On a refait les trottoirs. Puis de nouveau, on refait les mêmes trottoirs. A chaque giboulée, il y a inondation et à chaque inondation on promet d’y remédier. On a refait les balustrades, puis on a refait d’autres balustrades. Et maintenant, on refait, pour la énième fois les… trottoirs ! Les habitués des ponts de Constantine auront reconnu le pont d’El Kantara, un pont millénaire qui a été romain, puis turc, français après 1837, et sous « régence » algérienne depuis un fameux 5-Juillet-1962.
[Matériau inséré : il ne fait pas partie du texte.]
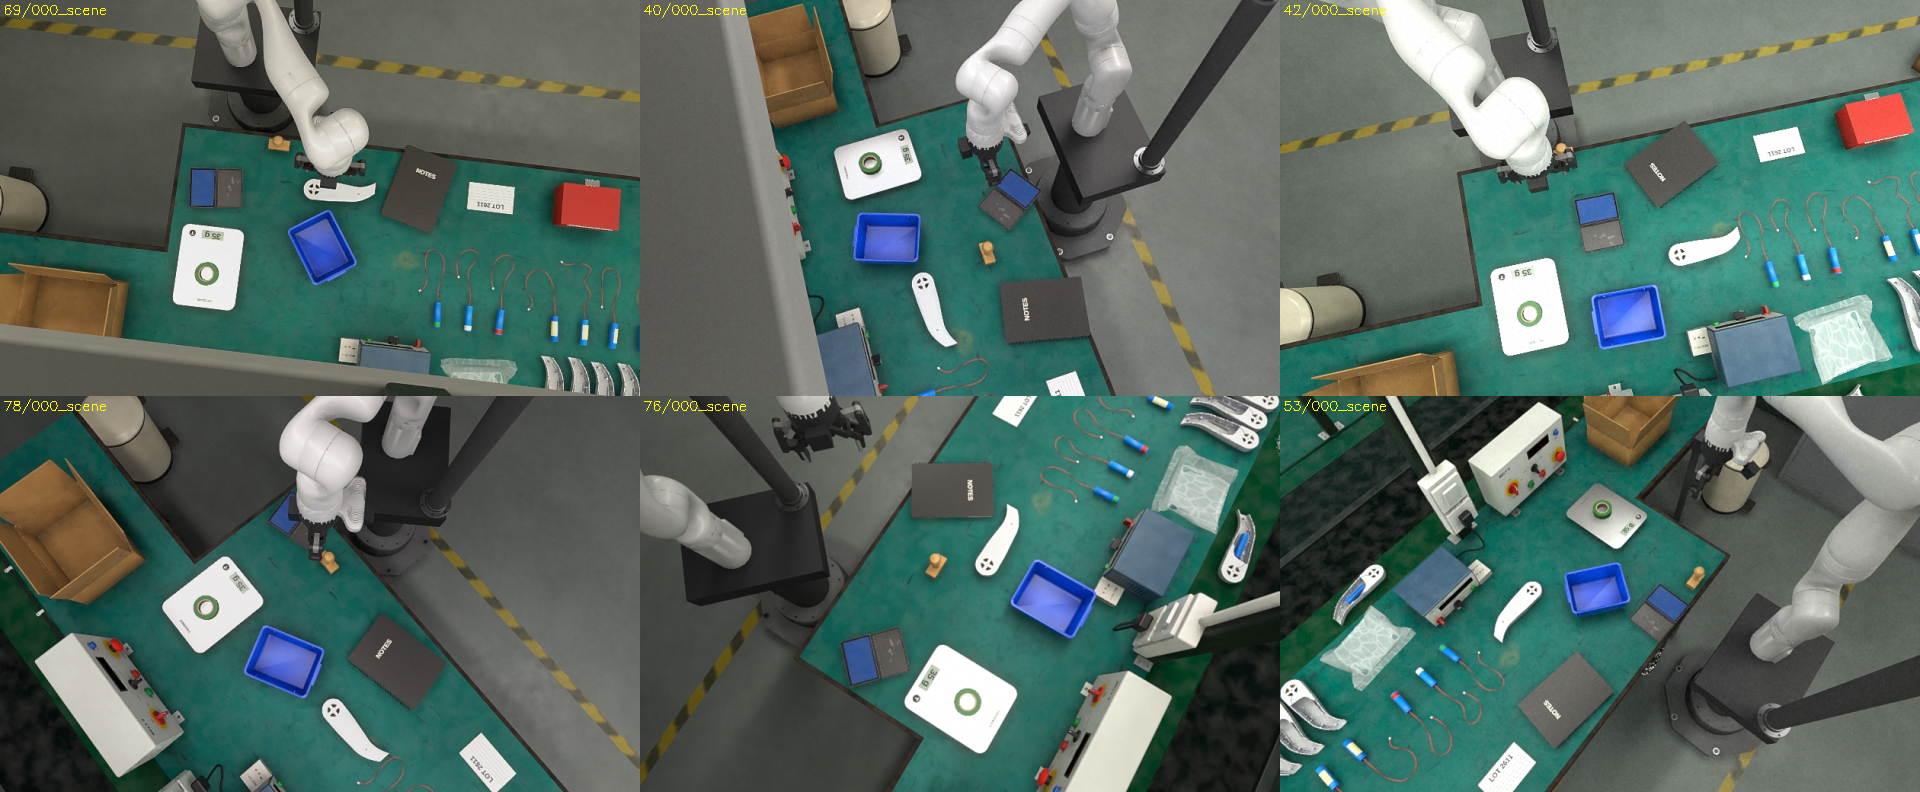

Donc des travaux de réfection des trottoirs du plus vieux pont de Constantine ont été lancés il y a des mois. Tout juste deux centaines de mètres de part et d’autre du tablier du pont… Et le commun des Constantinois a commencé à supputer comme il le fait souvent quand les travaux prennent de l’envergure temporelle. Le tunnel de Djebel Ouahch, la trémie de la cité Emir Abdelkader, le tramway, le pont Salah Bey, pour ne nommer que ces cas récents, ont eu leur part de légendes et de supputations.
« Le pont d’El Kantara présente des fissures qui vont fatalement aboutir à sa démolition », lit-on sur les pages des réseaux sociaux. Il y a même eu des photos qui appuyaient les affirmations des internautes qui montraient, en effet, des fissurations sur la structure du pont.
Nous avons voulu en savoir un peu plus en faisant une virée à la direction des travaux publics, où on nous affirmera « qu’effectivement il y a des travaux de réfection des trottoirs et que, dans la foulée, nous avons voulu remédier aux problèmes des inondations et autres bobos du pont d’El Kantara. C’est pourquoi les activités ont pris plus de temps que pour une simple opération de réparation des deux trottoirs. Nous vous informons que l’on procède à un entretien commun, qui fait partie de nos missions anodines, consistant à remplacer des panneaux ou autres signalisations. Le second entretien est cyclique et rentre dans le cadre des projets consignés pour l’année. Le pont d’El Kantara n’ayant subi aucune action d’entretien depuis plusieurs années, nous avons donc profité de la réfection des trottoirs qui suivait celle de la rue Ben M’hidi pour joindre l’utile à l’important ».
Pour les fissures constatées par les internautes, on nous précisera que « ce sont de simples craquelures très superficielles exposées sur le tablier du pont, mais aucunement sur la pierre ». Pour y remédier, on nous parlera d’«intervention chirurgicale» ou une «toilette du pont», une opération qui comporte une injection de matière de jointure, comme le ciment par exemple. Aucun mot, par contre, sur les parades pour éviter les nombreuses inondations du pont « à cause d’une étanchéité approximative et d’une absence d’évacuation des eaux usées et de pluie », comme nous le dira un architecte des lieux qui préfère garder l’anonymat.
Pour 100 millions de Dinars, le projet a été confié à l’entreprise Errow, spécialisée dans le domaine des ouvrages d’art, qui sera chargé d’une opération de réhabilitation et de l’amélioration de l’image du pont d’El Kantara.
Rendez-vous est pris pour la fin des travaux ans une vingtaine de mois.H. B.